The major constant in the earliest publications on grading contracts is the emphasis on conversation in class about the contract. The introduction of the grading contract is, in and of itself, a learning opportunity for students, which can be particularly true in English or foreign language courses, in which students must understand the language of the contract and then use linguistic and rhetorical skill to discuss and negotiate portions of the contract. Early contracts do not all encourage negotiation, but they do all encourage extensive conversation about the contracts and what each student will do to fulfill its requirements. Without proper conversation and tailoring for a particular class or student, contracts fail (Guyles, 1931).

Pre-1960 articles on grading contracts are few and far between, and what does exist speaks mainly to high school teachers.
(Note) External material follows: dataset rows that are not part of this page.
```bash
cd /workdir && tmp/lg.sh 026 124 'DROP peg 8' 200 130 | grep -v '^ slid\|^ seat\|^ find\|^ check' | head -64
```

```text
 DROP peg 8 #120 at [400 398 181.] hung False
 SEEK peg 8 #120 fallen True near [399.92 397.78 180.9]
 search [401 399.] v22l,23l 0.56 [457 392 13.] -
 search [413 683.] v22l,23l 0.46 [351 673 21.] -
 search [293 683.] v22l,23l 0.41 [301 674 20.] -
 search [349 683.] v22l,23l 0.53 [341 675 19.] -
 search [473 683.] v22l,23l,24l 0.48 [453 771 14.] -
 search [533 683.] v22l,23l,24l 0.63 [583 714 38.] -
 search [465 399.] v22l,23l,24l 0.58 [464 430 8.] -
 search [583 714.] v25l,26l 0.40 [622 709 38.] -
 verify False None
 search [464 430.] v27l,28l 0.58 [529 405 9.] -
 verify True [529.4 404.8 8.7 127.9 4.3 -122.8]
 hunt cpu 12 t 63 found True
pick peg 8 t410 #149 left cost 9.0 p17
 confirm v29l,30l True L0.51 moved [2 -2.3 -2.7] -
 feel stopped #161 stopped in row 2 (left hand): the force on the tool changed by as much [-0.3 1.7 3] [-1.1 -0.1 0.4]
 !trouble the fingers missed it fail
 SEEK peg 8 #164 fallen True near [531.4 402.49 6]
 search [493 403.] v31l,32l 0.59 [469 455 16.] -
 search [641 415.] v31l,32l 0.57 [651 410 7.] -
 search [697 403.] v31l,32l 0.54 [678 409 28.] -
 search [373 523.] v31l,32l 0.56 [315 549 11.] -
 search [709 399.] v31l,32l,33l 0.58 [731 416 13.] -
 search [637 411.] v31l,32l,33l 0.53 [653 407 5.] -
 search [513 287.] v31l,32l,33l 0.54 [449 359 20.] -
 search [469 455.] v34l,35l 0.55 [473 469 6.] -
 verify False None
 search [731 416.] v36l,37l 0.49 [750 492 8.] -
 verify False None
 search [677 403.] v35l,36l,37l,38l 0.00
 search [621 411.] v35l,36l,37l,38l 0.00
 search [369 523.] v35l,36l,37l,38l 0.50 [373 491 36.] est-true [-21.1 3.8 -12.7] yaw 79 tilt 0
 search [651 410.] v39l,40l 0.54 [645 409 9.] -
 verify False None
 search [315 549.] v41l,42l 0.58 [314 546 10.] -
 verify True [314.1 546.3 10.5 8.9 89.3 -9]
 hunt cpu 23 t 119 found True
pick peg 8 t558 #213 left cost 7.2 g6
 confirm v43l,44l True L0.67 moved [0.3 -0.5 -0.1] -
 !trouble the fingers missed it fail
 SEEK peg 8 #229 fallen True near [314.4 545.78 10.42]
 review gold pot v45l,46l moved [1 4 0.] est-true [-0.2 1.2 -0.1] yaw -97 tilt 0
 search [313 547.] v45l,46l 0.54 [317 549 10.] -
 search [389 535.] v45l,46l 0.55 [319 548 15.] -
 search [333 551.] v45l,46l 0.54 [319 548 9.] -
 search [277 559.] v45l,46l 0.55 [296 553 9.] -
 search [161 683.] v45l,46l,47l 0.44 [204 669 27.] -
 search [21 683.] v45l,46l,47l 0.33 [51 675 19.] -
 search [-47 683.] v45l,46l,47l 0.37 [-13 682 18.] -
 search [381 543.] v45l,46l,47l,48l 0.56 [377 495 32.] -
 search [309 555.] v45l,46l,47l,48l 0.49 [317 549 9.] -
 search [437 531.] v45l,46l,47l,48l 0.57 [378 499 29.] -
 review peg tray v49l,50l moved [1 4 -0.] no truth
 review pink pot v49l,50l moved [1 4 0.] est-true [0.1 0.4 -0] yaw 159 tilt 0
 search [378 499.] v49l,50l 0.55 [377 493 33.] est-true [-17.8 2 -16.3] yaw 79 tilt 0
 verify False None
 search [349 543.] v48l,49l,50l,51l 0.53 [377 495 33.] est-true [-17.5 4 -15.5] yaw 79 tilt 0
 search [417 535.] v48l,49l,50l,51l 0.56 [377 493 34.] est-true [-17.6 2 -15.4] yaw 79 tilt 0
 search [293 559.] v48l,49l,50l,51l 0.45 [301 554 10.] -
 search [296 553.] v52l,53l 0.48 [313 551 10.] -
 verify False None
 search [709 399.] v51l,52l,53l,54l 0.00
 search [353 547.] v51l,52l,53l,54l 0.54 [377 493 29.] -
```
But articles questioning the efficacy of grading written work in general are abundant, particularly in the 1940s and 1950s (Berg et al., 1945; Fletcher & Hildreth, 1949; Gladfelter, 1936; Hartson, 1930; McCullough & Flanagan, 1939; Traxler & Anderson, 1935). These ambivalent feelings about the assessment of writing performance echo larger concerns about grading, with Max Marshall (in a 1954 edition of The Journal of Higher Education) going as far as to say, “To impose an A-F or 0-100 system on a teacher whose primary interest is in the development of the whole student and who thus is unable to use it, is destructive demagoguery” (p. 267), a sentiment that gets repeated for decades in assessment scholarship. Traditional grading, for many instructors, does not emphasize the kind of work that deserves students’ concentration. Grading contracts and the conversations around them help instructors ground their classes in real-life situations where students and teachers can voice what they feel is important to learn and how learning should be assessed.

1961-1970: Individualized Learning Contracts in Higher Education

In the late 1960s, the number of articles on grading contracts begins to increase in all subjects, with reasons for adopting grading contracts ranging from concerns about fairness to the need for individualized learning plans in many disciplines. By the end of the decade, the personalized student contract dominates the landscape, with the field of education leading the way. Still, examples of contracts pop up for all disciplines, including composition, although composition trails behind high school, athletics, and speech communication-related adoptions. In composition, scholars such as Peter Elbow express dissatisfaction with the ambiguity of grading policies in composition and begin to espouse a no-grade approach, which usually means a simple pass/fail policy combined with extensive narrative evaluation, often within a formal or informal contractual framework. In his 1968 article, “A Method for Teaching English,” Elbow suggests instructors “depart from orthodox grading” and develop an approach for assessing writing collaboratively with their students (p. 125). In Elbow’s model, students are active participants in the design of the entire curriculum, a kind of involvement that mirrors student-centered grading contract development approaches. 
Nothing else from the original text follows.